Ее траурная накидка жестко корябала ему щеку, крупное тело вздрагивало, и он, неудобно обняв, успокаивающе гладил ее по спине, растерянный от искренности прорвавшегося горя, скрытого на кладбище за каменной непроницаемостью, и говорил с неловкостью:

— Я понимаю…

Нонна Кирилловна, пошатываясь, мелкими шагами отошла к письменному столу, сверх меры заваленному папками и письмами, словно тут в суматошном поиске выложили на свет все содержимое ящиков, и, вяло стянув черные перчатки, уронила их на папки. Села в кресло перед столом, жестом жалкого бессилия загородила плачущее лицо ладонями.

— Вы… не знаете всего, — проговорила она клокочущим голосом. — Я не могу вам передать, как все было ужасно, несправедливо, мерзко… Его просто убили…

— Успокойтесь, Нонна Кирилловна, — нахмурился Дроздов и заходил по толстому ковру, трясиной втягивающему ноги. — Я прошу вас…

Прижимая ладони к щекам, она повторила вскрикивающим шепотом:

— Все было отвратительно, бесчеловечно!.. Он умирал вот на этой тахте… Вы наш единственный родственник, и вы должны выяснить обстоятельства его убийства!.. И наказать их, наказать, хотя вы отошли от нашей семьи!

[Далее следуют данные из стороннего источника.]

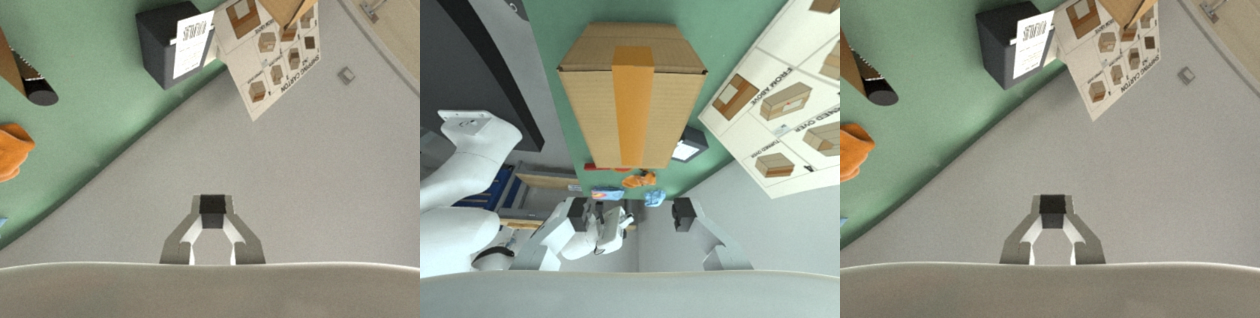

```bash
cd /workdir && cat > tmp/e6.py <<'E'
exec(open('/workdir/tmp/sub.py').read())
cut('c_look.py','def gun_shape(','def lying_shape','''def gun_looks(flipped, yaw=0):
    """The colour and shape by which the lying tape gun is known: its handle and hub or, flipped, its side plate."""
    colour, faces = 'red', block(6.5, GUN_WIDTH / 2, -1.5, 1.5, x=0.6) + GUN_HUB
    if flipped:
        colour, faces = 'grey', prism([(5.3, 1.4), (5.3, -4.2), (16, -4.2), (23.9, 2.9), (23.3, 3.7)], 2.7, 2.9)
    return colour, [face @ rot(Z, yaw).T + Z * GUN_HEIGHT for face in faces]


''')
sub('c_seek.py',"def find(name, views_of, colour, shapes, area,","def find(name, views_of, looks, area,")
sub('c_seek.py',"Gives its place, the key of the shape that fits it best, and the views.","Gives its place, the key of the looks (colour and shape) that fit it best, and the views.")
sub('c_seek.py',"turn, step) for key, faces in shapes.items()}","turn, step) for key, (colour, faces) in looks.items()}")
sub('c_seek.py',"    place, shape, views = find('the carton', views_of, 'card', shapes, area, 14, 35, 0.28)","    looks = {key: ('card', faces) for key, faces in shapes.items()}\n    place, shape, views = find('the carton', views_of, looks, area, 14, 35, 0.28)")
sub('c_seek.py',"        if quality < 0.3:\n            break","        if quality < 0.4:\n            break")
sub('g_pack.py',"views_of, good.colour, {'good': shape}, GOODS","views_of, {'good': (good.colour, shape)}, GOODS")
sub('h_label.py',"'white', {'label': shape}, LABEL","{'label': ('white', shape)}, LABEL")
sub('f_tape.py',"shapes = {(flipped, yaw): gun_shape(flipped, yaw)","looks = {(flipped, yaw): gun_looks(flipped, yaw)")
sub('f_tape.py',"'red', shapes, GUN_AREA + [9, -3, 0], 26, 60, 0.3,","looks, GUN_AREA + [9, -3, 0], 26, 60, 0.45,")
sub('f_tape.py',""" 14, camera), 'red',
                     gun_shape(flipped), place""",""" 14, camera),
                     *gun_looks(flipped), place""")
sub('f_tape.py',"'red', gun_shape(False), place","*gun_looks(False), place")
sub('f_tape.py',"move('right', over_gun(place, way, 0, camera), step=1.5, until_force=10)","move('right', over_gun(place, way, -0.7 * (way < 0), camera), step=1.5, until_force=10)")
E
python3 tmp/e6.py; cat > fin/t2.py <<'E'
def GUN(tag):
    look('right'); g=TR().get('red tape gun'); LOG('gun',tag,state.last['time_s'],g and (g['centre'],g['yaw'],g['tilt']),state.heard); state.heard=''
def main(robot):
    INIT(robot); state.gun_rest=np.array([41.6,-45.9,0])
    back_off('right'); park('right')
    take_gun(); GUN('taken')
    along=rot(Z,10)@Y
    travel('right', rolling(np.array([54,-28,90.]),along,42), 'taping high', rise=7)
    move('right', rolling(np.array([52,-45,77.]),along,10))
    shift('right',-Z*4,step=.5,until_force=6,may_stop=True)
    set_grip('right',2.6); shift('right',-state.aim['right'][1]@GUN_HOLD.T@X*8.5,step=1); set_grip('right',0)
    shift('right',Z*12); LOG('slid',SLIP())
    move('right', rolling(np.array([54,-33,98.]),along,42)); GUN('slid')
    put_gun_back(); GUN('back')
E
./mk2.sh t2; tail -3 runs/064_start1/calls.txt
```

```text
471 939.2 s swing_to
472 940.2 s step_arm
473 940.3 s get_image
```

Вот в этом кабинете покойный работал, читал, писал, спал (тахта вместе с ночным столиком и огромной лампой стояла справа под стеллажами); здесь, в этой пропахшей сухой книжной пылью комнате, не так часто бывал Дроздов, даже в те годы, когда жизнь его и Юлии была во всех смыслах благополучной. Федор Алексеевич никого из знакомых и сослуживцев в это свое населенное книгами и рукописями прибежище не приглашал, воздерживался подпускать к стеллажам, запрещал усердно прибирать в кабинете, не любил оставлять дверь открытой, опасаясь утери важных бумаг, подчас секретных документов. Эту болезненную осторожность, близкую к страху, Дроздов объяснял себе политическими особенностями биографии тестя, связанными с теми годами, когда ему не разрешалось проживать в Москве.